The claim that I really object to is: this works for me, therefore it must be what everyone else needs.
Demands for Inclusion in the Movement:
Having gone from one day being a mental health worker who risked everything for social justice to being treated with the worst of what a state hospital has to offer; and, then, to return to a career in which I had to thrive with (instead of for) partners as a licensed professional, I experience the social order in the local survivor movement to be cutthroat. The demands for inclusion make many in it seem intolerant. From my vantage point, to really become promoted in the survivor community, you have to be off your medication, able to afford the conference circuit, able to volunteer, bearing of a prestigious university experience, or open to using stigmatic discernment in terms of who you do and so not associate with. When I interact with both the “chronically normal” and survivor communities, it is easy to feel invisible and irrelevant.
I have to admit that I was given fair warning when I heard local African American people say, “The thing about the recovery movement is that it is clearly a white movement.” Still, amid the very repressed individuals I work with, I have promoted recovery and inclusion with success. I have pointed individuals in the direction of the survivor community and then bound like a puppy into its arms only to face dominance. To my relief, some of the people I have helped may have fared better than me, but I also can say that I understand why a large concentration of brilliant people do not want to change what they are doing and embrace the rank of the movement. Perhaps because I make money off my own brethren: that would be an argument for exclusion that I could respect. But wellness leaders in LA County also make sustainable income as well.
Fitting in with the Misfits:
To be fair to local movement leaders, not fitting into community is something I have a lot of experience with. It has been easy for me to sniff out familiar things that have alienated me in the past, go flat and withdraw. Although in my group work with “psychosis” I teach Mad people that social skills are extremely important to counteract our retaliating and reacting to our Mad experiences, I still do not always use them. I still am known to get off popping in some ghetto references amid stodgy and insulated contexts. Walking like an Egyptian in Rome is a hard habit to rid myself of. No doubt this is one of the times when I need to take my own advice, but when I see mad people in a group setting feeling and acting alienated, I can and do relate to them. Maybe being excluded is part of what make me who I am and it is very easy to go back there. Maybe I just need to accept those feelings and persist.

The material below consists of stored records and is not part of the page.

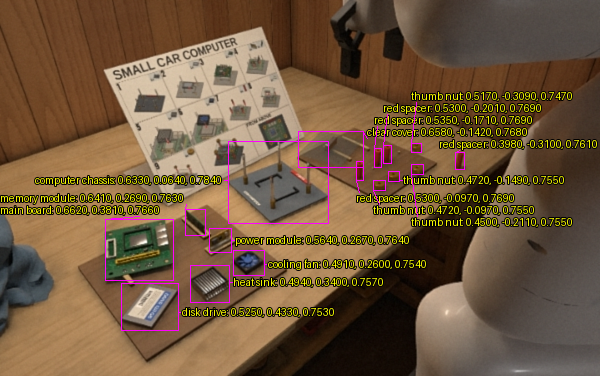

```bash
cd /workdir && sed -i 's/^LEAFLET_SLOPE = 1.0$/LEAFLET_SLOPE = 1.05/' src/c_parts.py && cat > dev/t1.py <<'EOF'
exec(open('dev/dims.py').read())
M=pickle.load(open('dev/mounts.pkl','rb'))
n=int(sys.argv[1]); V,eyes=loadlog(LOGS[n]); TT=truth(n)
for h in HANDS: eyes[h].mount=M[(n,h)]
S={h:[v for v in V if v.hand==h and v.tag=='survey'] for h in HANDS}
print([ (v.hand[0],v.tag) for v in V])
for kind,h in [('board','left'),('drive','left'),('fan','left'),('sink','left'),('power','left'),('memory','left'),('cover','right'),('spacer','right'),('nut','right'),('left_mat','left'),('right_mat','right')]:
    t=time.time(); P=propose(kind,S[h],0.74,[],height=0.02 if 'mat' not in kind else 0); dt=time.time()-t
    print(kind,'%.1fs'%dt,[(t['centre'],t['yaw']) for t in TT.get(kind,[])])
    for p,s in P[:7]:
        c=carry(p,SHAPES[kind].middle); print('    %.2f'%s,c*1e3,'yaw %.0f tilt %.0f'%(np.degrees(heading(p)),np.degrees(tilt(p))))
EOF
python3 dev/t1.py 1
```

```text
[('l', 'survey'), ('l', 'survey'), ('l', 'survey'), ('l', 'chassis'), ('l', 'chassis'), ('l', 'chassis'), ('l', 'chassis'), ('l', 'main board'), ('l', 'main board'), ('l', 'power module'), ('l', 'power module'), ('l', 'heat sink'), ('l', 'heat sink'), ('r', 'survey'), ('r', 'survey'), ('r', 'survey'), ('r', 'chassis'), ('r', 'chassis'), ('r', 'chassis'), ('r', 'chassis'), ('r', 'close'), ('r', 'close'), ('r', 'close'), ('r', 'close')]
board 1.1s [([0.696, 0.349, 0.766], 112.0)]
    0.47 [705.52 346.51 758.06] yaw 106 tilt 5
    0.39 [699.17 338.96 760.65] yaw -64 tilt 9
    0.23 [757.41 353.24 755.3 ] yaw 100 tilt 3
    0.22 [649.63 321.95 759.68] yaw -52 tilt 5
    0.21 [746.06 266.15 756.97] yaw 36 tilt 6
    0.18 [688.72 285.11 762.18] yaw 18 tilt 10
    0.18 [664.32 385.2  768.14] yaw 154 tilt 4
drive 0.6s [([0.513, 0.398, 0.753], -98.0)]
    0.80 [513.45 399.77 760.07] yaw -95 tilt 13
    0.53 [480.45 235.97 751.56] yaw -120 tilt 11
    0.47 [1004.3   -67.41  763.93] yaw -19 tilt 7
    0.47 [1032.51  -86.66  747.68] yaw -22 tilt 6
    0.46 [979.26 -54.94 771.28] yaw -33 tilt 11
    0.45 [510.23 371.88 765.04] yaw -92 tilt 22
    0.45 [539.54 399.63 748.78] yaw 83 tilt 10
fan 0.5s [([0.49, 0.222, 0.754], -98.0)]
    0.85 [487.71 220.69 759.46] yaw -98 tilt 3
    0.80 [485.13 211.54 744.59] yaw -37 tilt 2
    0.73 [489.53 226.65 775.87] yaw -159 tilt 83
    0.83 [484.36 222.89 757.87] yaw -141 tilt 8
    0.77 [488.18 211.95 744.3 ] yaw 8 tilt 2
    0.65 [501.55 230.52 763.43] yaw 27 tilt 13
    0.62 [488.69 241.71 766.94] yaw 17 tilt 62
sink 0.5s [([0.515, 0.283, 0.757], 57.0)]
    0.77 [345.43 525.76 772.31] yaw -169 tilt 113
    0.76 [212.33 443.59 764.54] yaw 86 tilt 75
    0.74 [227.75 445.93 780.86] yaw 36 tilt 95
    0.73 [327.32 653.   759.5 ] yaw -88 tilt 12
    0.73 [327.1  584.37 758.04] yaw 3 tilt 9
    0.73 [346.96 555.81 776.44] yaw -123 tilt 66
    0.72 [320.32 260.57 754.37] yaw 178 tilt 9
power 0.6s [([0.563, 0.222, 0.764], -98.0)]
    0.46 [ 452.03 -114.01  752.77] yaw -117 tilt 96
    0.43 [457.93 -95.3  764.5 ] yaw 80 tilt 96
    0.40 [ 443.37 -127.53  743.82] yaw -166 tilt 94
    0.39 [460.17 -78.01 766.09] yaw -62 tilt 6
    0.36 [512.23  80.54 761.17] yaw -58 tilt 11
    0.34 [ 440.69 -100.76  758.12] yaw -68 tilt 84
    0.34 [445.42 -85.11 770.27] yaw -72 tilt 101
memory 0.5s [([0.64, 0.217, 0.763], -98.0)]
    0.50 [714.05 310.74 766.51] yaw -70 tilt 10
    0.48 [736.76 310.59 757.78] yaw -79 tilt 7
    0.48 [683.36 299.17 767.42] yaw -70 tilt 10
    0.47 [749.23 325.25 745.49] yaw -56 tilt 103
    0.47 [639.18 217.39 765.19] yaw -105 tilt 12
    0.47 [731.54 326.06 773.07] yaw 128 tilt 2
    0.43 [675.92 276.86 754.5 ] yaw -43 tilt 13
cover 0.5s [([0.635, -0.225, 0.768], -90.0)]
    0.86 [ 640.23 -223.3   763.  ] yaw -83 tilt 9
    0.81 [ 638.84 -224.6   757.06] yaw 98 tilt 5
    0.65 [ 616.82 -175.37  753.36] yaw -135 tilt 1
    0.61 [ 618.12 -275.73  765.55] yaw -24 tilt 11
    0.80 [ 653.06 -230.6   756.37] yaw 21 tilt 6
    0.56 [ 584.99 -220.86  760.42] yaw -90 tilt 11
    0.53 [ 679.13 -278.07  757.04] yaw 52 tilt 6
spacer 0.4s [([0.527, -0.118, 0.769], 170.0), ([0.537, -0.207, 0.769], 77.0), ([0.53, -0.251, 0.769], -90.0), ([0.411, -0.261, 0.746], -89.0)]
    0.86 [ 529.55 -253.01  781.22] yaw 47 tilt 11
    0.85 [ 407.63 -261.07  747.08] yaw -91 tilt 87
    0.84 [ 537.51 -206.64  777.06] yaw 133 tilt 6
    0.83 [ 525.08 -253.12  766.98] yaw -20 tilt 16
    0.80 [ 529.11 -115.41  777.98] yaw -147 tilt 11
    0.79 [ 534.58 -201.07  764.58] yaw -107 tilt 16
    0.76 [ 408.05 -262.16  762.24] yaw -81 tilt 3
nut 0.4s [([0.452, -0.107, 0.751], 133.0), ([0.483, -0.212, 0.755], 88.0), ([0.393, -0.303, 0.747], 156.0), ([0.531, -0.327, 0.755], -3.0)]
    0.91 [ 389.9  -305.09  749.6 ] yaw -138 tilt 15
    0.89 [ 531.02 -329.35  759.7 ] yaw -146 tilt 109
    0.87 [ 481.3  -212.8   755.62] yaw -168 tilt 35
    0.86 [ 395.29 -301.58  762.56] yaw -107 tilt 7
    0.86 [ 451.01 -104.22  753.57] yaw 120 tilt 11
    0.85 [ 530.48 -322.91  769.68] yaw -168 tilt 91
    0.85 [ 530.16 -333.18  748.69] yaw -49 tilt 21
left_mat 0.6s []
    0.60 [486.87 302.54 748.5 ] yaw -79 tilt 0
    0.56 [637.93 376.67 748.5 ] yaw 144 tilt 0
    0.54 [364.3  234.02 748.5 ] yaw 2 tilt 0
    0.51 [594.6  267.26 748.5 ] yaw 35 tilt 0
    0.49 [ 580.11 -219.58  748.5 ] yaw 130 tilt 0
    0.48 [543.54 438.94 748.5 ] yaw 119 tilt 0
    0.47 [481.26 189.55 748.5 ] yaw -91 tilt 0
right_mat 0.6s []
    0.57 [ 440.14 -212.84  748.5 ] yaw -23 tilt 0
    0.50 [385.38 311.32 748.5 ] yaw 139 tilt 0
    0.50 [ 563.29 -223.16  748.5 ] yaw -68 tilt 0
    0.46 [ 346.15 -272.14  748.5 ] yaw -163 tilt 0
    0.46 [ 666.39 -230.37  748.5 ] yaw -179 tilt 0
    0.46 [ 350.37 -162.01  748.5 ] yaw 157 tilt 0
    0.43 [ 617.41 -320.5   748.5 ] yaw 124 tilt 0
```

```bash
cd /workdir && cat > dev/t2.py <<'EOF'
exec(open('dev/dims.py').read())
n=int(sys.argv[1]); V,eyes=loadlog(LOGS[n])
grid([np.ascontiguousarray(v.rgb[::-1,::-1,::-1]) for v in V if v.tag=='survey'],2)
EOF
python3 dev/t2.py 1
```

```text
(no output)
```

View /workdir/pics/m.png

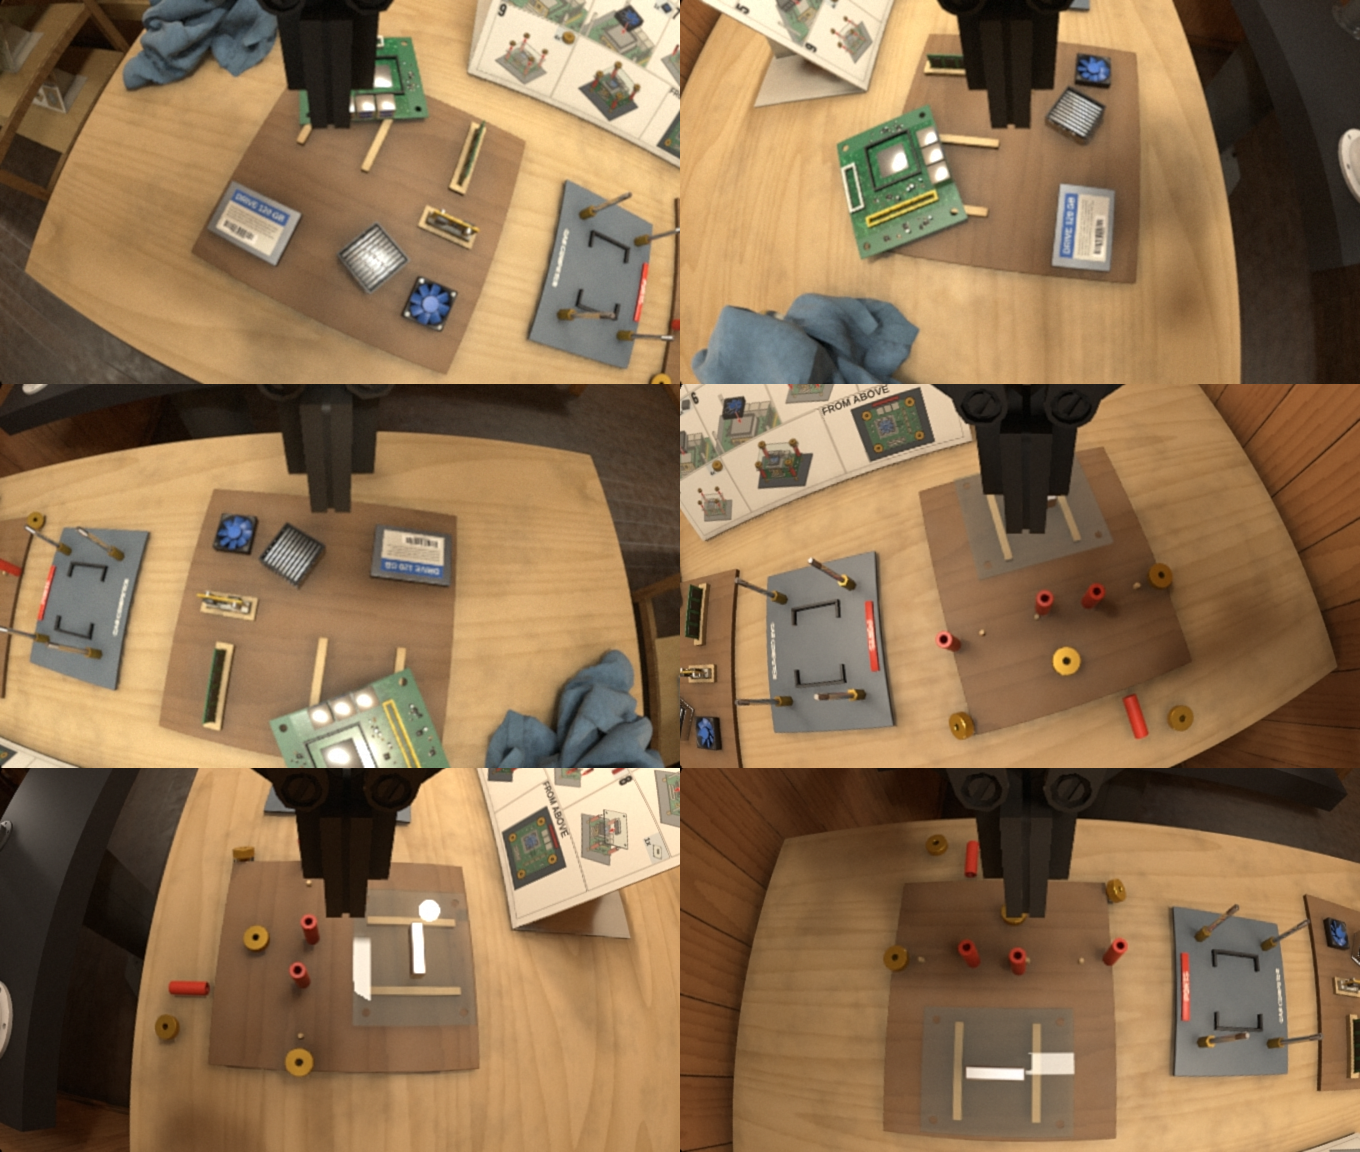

A Little on my Vision of Learning from Mad Diversity:
But I have seen in Mad groups that Mad learning can come from Mad people connecting with Mad diversity. Higher levels of flexibility, humility, social functioning, and social justice can result.
For example, when I see those who have positive (syntonic) spiritual experiences mix with those who have more paranoid conspiracy focused (dystonic) ones (or any mix thereof); when I see more irritated mania Madness mix with the more dysphoric numbed out or catatonic type; or when I see those who hear voices and see visuals mix the people who code words and get magical intuition from interpersonal information; when I see those who are underprivileged mix with those who are provided for; and finally, when I see those who can go without medication mix with those who have come to a self-determined acceptance that they need it: when all this happens, the individual can gain a bigger cultural sense of who they are. They can become more aware of what advantages and strengths they have. It is an extremely diverse learning environment. And the diversity can be very healing. I see participants learn how they might use the differing perspectives of others to become less stuck with the current situations that limit them.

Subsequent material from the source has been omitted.